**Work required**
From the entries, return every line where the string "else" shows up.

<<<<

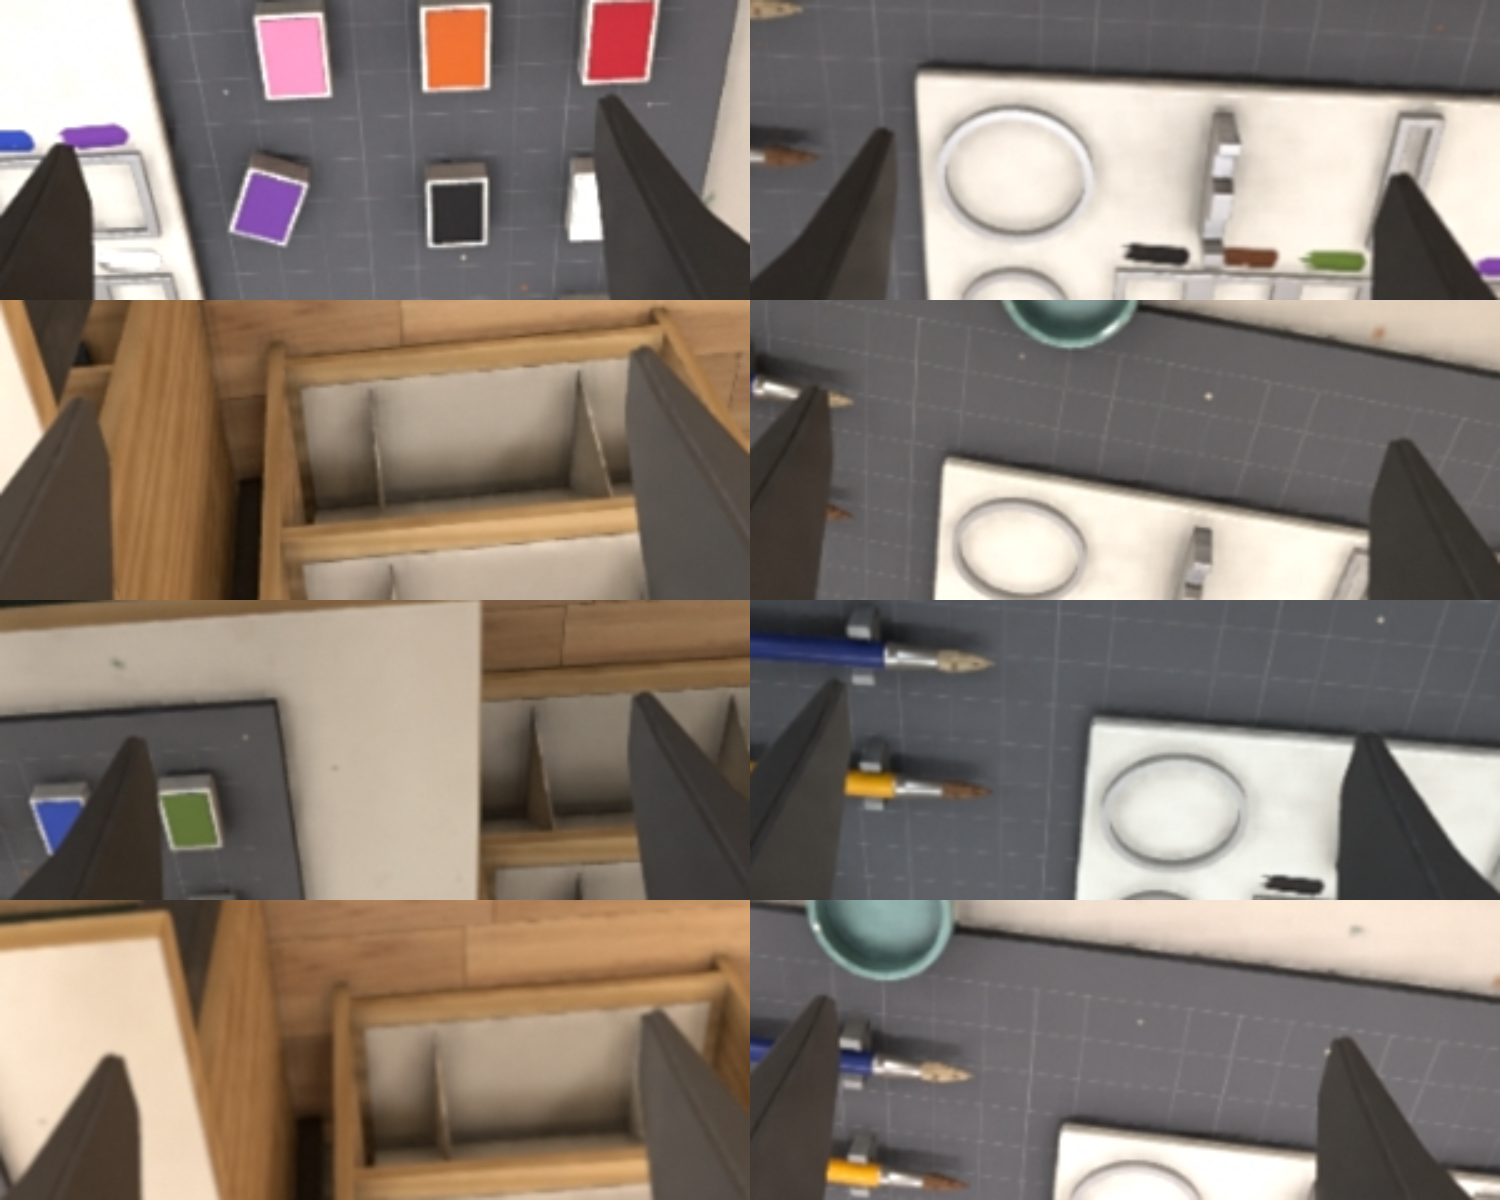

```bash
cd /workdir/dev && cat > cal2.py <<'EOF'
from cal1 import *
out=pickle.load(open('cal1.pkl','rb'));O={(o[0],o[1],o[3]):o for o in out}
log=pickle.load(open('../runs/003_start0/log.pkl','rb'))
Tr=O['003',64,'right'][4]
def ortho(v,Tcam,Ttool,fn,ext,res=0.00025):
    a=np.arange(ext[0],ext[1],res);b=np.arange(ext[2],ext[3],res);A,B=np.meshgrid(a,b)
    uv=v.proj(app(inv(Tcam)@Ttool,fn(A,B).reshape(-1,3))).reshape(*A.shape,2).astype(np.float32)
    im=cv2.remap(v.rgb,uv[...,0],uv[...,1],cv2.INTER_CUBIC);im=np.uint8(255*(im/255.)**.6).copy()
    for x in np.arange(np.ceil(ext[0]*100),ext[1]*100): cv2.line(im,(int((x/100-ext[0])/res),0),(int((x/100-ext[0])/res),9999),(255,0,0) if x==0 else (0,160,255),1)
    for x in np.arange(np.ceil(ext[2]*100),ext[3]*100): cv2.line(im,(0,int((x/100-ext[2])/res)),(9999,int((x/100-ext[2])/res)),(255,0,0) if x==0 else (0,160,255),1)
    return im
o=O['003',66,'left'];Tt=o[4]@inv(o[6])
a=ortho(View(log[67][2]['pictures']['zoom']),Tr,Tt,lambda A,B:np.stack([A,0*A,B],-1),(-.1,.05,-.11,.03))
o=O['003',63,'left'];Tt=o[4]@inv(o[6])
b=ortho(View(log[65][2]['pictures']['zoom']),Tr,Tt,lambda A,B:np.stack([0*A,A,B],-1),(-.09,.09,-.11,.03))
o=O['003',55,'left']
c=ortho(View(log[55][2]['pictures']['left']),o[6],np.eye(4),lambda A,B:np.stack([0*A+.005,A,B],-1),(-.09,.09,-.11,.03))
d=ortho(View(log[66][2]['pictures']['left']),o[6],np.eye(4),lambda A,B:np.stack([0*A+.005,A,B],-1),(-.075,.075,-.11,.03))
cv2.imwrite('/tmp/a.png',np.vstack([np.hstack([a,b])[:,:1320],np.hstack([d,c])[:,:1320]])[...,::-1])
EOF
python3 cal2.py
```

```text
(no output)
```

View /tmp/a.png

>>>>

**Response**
    for x in np.arange(np.ceil(ext[0]*100),ext[1]*100): cv2.line(im,(int((x/100-ext[0])/res),0),(int((x/100-ext[0])/res),9999),(255,0,0) if x==0 else (0,160,255),1)
    for x in np.arange(np.ceil(ext[2]*100),ext[3]*100): cv2.line(im,(0,int((x/100-ext[2])/res)),(9999,int((x/100-ext[2])/res)),(255,0,0) if x==0 else (0,160,255),1)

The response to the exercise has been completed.